Além da Noite - #2

Além da Noite - #2

1

   Joe havia desmaiado ao ver Snow em sua cama conversando com ele, ao perceber que estava acordando, abriu os olhos devagar e pôde ver que Snow estava sentado à porta fitando-o, Jon manteve os olhos fechados, rezando naquele momento para as paredes, ele tinha certeza disso, porque falava coisas sem sentido em sua cabeça, com certeza ninguém entenderia o que ele estava dizendo, se nem ele que era dono dos pensamentos entendia, imagine Deus. 

- Eu sei que você já acordou garoto! - Dizia a voz que saia de Snow, já sem paciência. - Abra esses olhos e me encare de vez por todas seu pirado maldito!

   Jon abriu os olhos, o calafrio percorria sua espinha, seu corpo tremia e suava exageradamente, e ele sentiu que o sorriso que o cachorro dera era por sentir o medo que exalava de Joe. 

- Isso, criança. Já era hora de nos encontrarmos, não?
- Que merda é você?
- Seu cachorro, idiota. Não vê? - o deboche do cachorro fez uma mistura de medo e raiva em Joe. Mais medo, ele tinha certeza, o estômago doía por isso!
- Não fale assim comigo, você acha que é quem? - Joe gritava.
- Não grite, criança. Seus pais podem te ouvir e pensar que você é louco, primeiro conversando sozinho e depois gritando a essa hora?

   Joe olhou no relógio que tinha no criado, era algo que tinha comprado em um bazar há alguns anos, era um relógio antigo, porém, tinha uma aparência de novo. O relógio marcava três e quinze da manhã, mas era dia do lado de fora, Joe podia escutar o riso das crianças, pessoas conversando, carros passando. "Talvez o relógio tenha quebrado e eu não percebi isso", pensou Joe. Realmente, ele não percebia nada. Não entendia nada.

- Olhe Joe, desde o dia que cheguei aqui, tive um enorme carinho por você, um rapaz de coração puro, e sua família? São um bando de desajustados, todos loucos. Mas você não, meu jovem. Você é diferente, tem amor e temor pelo chefão lá em cima, isso me dói o estômago de tanta felicidade.
"Sabe, Joe? Você é surpreendentemente sobrenatural, consegue até conversar com um cachorro. Senti o ódio que vem do seu coração, garoto. Senti no momento em que veio correndo pra cá. Senti sua oração para o Cara enquanto estava de joelho, mas sua oração tinha ódio. E sabe de uma coisa garoto?" - Snow agora estava em pé, maior do que um cachorro de pequeno porte, enquanto discursava, Joe podia jurar que o cachorro crescia, sua voz mudava para algo gutural, a medida que aquilo crescia, sua voz mudava para algo horrendo, Snow já estava bem maior que Joe. - Eu... Amo... O ÓDIO! - Snow tomou a forma de um monstro demoníaco.
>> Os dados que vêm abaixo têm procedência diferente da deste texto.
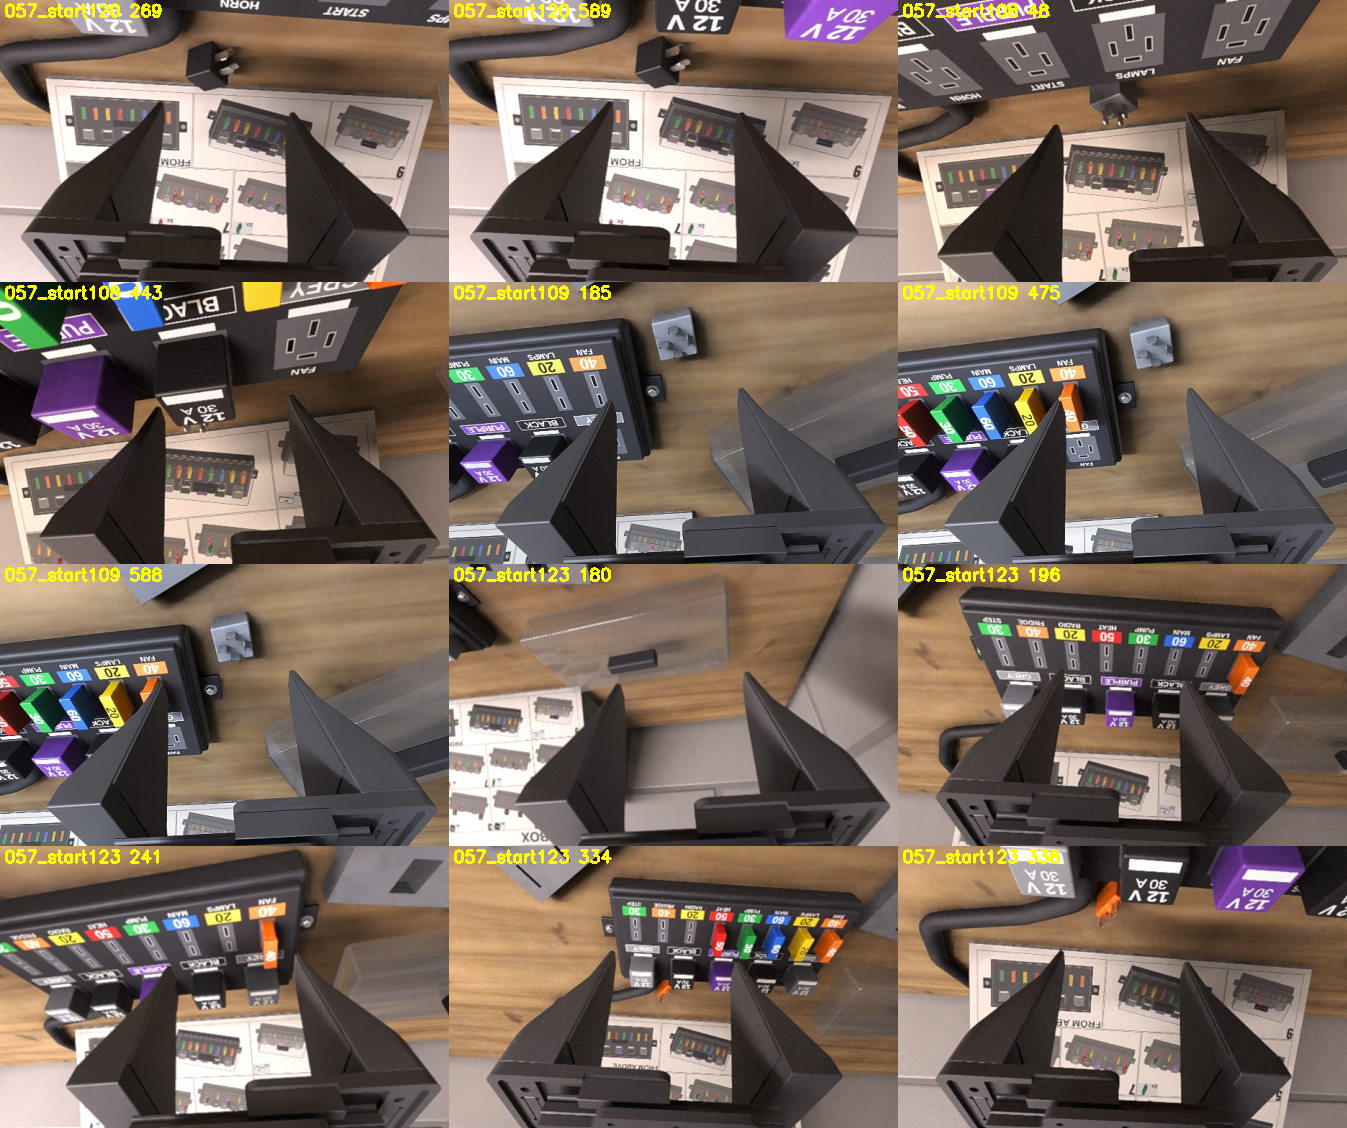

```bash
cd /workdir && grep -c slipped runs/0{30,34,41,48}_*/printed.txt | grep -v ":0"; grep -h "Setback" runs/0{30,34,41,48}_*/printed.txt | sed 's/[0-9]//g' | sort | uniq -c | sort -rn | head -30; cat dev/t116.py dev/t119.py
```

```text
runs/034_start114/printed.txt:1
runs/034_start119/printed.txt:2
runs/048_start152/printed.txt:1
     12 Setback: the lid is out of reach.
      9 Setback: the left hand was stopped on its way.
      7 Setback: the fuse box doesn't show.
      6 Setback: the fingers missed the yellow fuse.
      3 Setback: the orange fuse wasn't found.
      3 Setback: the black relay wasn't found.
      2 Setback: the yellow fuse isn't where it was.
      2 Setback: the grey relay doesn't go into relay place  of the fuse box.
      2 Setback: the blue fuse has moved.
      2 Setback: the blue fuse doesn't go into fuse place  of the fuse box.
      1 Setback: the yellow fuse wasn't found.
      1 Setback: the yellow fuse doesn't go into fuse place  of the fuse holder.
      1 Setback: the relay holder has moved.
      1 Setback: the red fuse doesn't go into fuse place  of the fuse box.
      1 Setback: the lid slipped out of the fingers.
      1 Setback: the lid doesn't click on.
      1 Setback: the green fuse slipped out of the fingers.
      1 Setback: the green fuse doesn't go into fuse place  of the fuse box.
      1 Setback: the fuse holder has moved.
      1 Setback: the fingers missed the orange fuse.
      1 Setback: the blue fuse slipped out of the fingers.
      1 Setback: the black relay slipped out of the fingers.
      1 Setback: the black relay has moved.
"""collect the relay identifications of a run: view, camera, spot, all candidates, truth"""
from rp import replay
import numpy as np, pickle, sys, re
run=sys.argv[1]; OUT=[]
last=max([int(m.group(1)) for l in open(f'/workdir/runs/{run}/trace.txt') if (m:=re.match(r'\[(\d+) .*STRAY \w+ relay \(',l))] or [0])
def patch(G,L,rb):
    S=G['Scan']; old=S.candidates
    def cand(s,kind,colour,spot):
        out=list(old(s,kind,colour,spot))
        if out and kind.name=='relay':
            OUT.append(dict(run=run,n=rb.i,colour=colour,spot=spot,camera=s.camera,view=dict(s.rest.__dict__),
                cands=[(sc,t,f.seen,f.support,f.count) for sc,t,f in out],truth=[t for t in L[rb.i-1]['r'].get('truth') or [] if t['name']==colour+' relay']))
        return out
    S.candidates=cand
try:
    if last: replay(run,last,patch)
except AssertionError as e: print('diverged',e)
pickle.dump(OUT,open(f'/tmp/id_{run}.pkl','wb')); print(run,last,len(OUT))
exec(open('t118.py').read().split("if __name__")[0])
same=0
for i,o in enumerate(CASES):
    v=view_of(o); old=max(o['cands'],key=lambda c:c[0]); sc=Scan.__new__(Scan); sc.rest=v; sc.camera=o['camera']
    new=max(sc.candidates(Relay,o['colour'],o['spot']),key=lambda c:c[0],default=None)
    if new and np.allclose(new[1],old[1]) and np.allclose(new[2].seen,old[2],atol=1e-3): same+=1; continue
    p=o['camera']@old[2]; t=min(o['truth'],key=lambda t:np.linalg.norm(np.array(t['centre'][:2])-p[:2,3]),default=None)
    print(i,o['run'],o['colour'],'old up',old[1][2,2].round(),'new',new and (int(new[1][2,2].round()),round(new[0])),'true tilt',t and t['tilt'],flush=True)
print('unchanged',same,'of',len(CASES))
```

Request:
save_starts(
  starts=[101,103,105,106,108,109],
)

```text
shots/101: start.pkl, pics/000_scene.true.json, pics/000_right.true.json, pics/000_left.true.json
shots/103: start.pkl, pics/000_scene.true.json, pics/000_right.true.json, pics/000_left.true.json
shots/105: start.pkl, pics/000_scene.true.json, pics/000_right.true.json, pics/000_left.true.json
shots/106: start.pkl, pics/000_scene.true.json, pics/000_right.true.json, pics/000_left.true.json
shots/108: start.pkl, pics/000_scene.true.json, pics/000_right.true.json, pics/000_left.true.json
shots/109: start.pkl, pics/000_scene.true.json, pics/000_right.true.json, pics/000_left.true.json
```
  Joe começou a gritar, o choro veio, o cheiro de coisa queimada e enxofre invadiu o quarto, a podridão entrou no nariz de Joe, o calor que fazia dentro do quarto era sufocante, Joe chorava, tremia, e o que um dia fora um cachorro era agora uma besta, um demônio. Snow agora tinha enormes mãos, tinha garras, nada de chifres, e sim, enormes cabelos e um enorme buraco entre o olho e a orelha esquerda, um buraco que parecia ter sido feito por algo extremamente afiado. Os olhos era negros e assustadores, a língua era enorme e partida em dois, entrava e saía tão rápido quanto a língua de uma cobra, os músculos rasgados e podres brotavam de Snow, sua cor era verde escuro, como se tivesse uma crosta de fungo, o pênis enorme que pendia dele, um dos pés tinha uma pata, o outro era casco. Joe já não gritava mais, mas gemia, soluçava, tentava não olhar mas algo o forçava a olhar.
   A coisa em que Snow havia se tornado tinha mais ou menos três metros de altura, Joe sabia disso por conta da altura do teto de seu quarto,  seu pai havia lhe dito que do chão até o teto teria mais ou menos quatro metros, e Joe acreditava em Bryan.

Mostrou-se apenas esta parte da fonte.